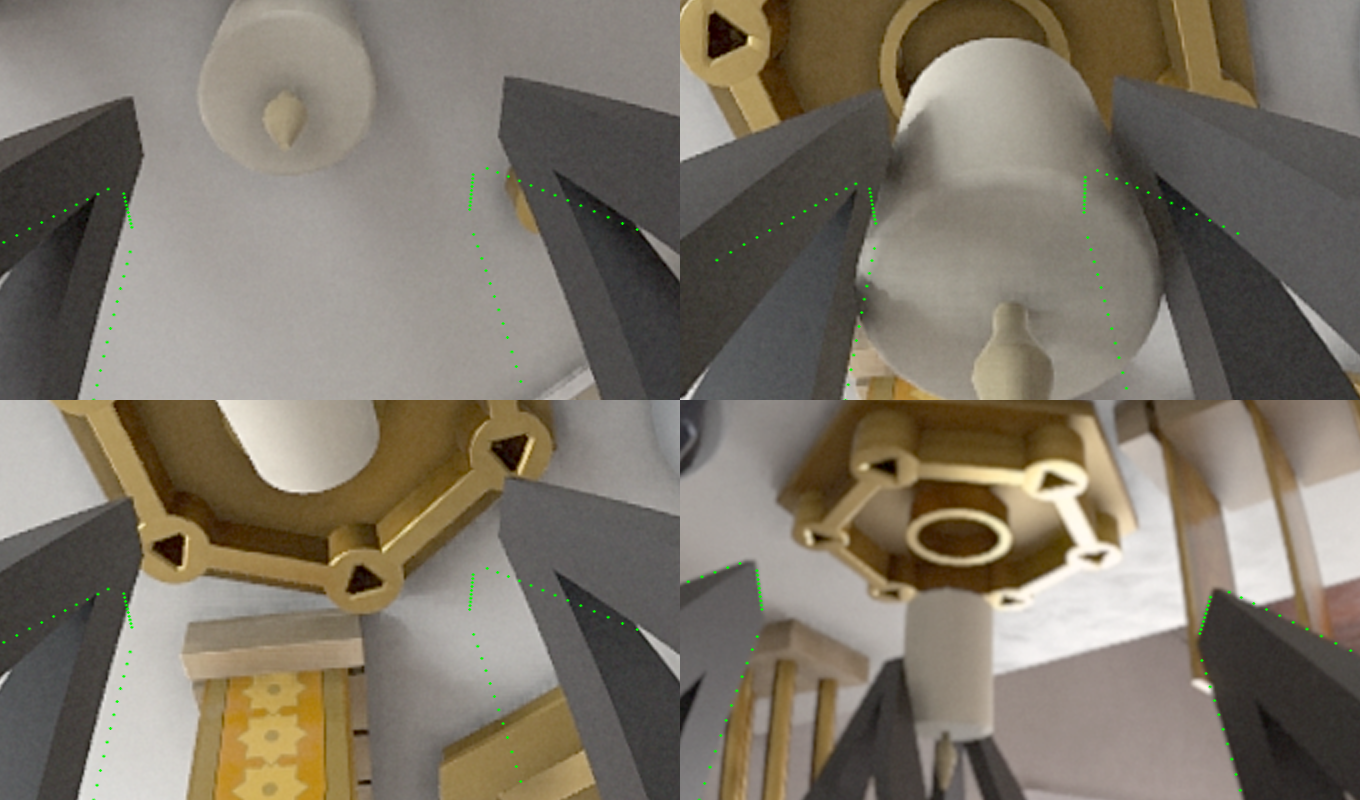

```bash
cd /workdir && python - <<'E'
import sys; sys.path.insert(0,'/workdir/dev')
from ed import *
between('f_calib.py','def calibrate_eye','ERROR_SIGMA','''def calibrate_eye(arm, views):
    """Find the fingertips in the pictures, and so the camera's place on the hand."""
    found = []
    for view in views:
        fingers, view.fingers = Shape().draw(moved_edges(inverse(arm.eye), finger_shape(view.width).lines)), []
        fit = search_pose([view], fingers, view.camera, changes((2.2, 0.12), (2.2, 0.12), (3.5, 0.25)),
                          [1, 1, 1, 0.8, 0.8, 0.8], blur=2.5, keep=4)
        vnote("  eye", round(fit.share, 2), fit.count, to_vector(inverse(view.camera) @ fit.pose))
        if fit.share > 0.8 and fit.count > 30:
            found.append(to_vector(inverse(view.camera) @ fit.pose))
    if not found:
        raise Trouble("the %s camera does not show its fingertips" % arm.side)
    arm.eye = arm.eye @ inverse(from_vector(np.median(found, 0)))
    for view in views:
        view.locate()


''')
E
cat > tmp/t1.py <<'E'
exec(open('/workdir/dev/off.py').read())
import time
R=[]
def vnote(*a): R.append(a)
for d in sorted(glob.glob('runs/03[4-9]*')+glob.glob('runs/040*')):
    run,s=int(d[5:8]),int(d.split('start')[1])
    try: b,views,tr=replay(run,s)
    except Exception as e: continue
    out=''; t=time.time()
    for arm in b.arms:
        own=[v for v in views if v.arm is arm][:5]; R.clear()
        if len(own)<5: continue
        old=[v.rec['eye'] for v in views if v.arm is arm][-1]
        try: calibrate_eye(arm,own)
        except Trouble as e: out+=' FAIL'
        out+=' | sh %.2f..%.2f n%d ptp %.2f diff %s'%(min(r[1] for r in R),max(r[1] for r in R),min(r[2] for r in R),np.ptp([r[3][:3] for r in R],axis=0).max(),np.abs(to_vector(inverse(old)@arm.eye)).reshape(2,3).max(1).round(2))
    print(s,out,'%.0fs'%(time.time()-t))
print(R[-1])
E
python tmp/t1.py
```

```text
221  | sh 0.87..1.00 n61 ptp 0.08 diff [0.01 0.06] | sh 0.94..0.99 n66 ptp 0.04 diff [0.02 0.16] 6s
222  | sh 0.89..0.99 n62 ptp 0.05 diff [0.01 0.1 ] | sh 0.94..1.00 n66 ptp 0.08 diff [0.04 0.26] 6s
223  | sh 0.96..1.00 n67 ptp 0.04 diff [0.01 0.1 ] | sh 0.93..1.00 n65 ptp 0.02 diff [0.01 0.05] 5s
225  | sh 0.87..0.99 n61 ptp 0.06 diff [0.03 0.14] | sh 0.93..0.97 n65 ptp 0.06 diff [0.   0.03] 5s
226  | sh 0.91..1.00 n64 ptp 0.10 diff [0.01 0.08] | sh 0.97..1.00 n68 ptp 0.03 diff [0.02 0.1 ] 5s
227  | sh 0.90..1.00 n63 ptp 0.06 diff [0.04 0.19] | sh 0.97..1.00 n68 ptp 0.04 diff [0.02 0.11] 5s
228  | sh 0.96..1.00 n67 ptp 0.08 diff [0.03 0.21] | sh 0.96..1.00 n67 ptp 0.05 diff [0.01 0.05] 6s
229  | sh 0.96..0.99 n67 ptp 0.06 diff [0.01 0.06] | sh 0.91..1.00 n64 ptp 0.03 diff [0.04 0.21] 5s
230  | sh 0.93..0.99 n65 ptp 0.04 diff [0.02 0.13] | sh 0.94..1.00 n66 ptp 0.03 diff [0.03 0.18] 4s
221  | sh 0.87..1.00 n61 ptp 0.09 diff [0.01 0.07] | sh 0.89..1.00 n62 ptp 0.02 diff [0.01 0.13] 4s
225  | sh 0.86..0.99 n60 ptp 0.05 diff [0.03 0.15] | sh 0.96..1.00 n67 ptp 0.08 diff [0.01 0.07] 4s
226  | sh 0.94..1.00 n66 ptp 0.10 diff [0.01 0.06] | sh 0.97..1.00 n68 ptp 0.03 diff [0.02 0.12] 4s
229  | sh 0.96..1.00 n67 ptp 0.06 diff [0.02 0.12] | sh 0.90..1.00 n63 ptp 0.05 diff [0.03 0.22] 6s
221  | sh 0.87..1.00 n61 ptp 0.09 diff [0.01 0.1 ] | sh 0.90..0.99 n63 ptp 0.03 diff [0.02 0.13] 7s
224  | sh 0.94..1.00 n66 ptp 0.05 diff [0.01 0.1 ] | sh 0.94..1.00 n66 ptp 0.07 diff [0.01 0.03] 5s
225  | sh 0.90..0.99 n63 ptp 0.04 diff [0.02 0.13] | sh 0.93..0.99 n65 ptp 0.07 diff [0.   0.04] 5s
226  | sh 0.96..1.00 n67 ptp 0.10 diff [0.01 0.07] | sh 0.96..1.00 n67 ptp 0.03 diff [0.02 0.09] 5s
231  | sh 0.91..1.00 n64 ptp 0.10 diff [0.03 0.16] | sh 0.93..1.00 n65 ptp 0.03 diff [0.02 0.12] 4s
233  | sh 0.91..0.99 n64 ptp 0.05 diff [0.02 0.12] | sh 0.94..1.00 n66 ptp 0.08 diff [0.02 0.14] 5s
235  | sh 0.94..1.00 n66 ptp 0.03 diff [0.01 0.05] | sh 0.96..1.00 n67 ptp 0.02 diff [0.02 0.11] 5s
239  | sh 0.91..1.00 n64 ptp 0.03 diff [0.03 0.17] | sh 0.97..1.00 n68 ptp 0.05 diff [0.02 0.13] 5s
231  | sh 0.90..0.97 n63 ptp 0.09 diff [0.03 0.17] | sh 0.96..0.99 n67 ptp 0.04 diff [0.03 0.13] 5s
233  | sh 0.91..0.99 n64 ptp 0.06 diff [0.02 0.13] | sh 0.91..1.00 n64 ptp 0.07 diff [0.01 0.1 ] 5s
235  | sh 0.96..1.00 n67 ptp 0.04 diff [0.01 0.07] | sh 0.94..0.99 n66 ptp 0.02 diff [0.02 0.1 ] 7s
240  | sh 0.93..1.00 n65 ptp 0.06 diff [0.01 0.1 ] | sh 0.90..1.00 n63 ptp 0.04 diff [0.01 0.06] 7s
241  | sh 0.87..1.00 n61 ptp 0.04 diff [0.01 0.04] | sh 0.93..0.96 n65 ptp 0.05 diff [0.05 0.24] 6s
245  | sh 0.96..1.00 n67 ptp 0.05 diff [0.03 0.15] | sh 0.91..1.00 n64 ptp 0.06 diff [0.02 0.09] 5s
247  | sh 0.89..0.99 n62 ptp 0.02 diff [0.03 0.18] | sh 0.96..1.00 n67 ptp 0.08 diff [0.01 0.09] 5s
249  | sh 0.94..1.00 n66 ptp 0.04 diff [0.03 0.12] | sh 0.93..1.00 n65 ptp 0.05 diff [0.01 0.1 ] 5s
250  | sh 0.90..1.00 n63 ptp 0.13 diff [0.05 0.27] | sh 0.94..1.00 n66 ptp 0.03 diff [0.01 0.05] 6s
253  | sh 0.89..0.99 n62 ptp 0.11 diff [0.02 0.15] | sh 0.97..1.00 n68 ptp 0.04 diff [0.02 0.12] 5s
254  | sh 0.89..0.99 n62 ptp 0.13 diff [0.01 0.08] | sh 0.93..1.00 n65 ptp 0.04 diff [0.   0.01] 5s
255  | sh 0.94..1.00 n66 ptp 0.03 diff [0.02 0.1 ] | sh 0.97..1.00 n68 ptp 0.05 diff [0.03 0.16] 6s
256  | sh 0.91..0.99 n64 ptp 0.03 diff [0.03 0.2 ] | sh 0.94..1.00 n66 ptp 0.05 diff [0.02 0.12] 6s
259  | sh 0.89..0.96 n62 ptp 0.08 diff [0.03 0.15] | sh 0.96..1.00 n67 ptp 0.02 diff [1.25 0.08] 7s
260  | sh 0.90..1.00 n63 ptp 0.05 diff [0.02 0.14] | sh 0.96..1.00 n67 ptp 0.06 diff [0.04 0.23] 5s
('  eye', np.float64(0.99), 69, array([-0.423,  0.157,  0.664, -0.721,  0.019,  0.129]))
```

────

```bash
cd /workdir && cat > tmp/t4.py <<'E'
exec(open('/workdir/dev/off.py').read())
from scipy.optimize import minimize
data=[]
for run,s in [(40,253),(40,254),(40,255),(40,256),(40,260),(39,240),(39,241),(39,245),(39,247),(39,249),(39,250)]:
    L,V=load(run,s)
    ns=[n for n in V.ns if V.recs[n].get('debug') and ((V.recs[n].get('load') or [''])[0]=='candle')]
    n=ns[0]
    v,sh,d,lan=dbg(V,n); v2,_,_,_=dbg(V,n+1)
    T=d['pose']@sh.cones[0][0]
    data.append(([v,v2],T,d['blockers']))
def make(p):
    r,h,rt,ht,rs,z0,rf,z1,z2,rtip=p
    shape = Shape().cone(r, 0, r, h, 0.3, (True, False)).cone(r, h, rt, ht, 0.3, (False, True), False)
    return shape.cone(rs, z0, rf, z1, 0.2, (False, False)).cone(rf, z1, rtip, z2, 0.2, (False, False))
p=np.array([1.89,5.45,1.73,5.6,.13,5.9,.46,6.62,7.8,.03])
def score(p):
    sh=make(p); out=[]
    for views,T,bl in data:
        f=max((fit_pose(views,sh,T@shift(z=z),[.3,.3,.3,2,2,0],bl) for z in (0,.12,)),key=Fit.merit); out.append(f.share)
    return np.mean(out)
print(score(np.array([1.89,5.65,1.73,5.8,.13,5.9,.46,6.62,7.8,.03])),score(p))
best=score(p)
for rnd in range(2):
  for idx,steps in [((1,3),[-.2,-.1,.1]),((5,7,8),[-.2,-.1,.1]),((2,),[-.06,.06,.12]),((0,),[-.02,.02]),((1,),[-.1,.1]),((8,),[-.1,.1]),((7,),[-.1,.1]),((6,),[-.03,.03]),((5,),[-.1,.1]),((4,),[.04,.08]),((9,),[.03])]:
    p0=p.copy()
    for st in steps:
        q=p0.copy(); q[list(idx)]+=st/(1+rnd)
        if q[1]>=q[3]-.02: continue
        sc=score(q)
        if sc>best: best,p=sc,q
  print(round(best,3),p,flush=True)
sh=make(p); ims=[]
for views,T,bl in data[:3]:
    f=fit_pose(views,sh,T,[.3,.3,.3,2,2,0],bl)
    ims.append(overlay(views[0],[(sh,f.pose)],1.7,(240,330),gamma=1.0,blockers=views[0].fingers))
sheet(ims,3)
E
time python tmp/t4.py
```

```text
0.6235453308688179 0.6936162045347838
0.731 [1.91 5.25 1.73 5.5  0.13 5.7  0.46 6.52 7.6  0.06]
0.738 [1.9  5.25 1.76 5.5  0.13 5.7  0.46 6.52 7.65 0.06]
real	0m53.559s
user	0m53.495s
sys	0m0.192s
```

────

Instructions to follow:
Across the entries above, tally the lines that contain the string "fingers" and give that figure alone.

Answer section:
3